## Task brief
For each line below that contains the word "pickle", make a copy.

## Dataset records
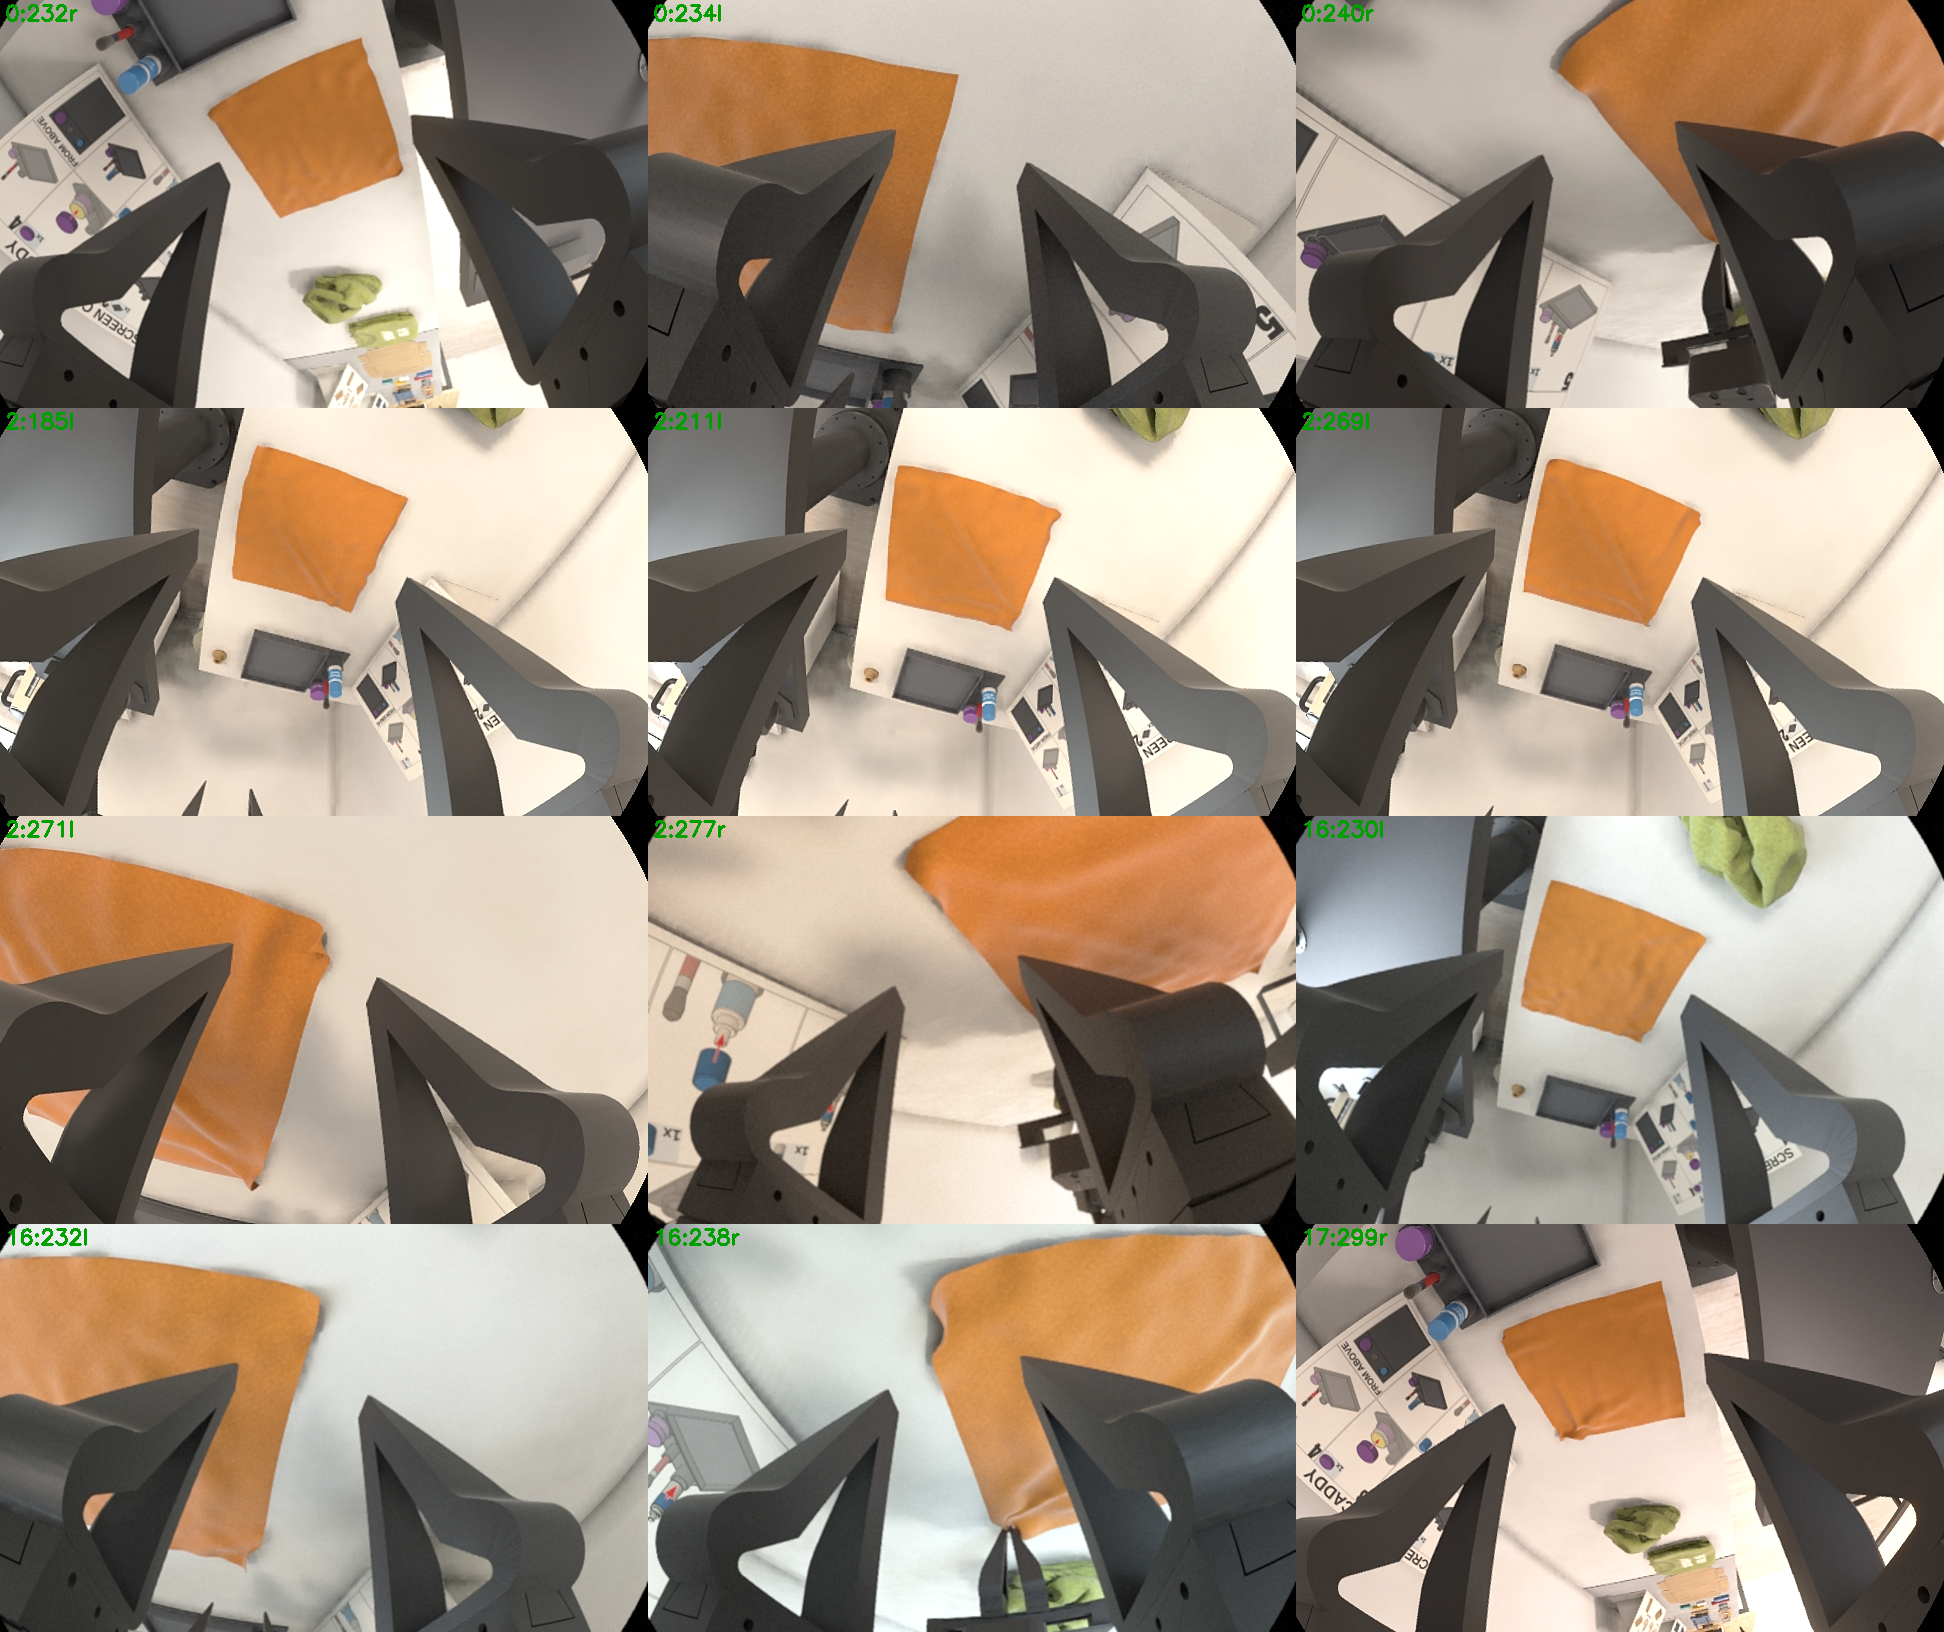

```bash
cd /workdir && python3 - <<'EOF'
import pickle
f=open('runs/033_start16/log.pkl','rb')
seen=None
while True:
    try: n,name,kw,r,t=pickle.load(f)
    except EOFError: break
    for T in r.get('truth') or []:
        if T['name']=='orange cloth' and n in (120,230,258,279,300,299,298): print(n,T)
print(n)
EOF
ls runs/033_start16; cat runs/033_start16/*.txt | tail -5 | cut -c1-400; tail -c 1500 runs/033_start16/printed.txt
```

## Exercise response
import pickle
    try: n,name,kw,r,t=pickle.load(f)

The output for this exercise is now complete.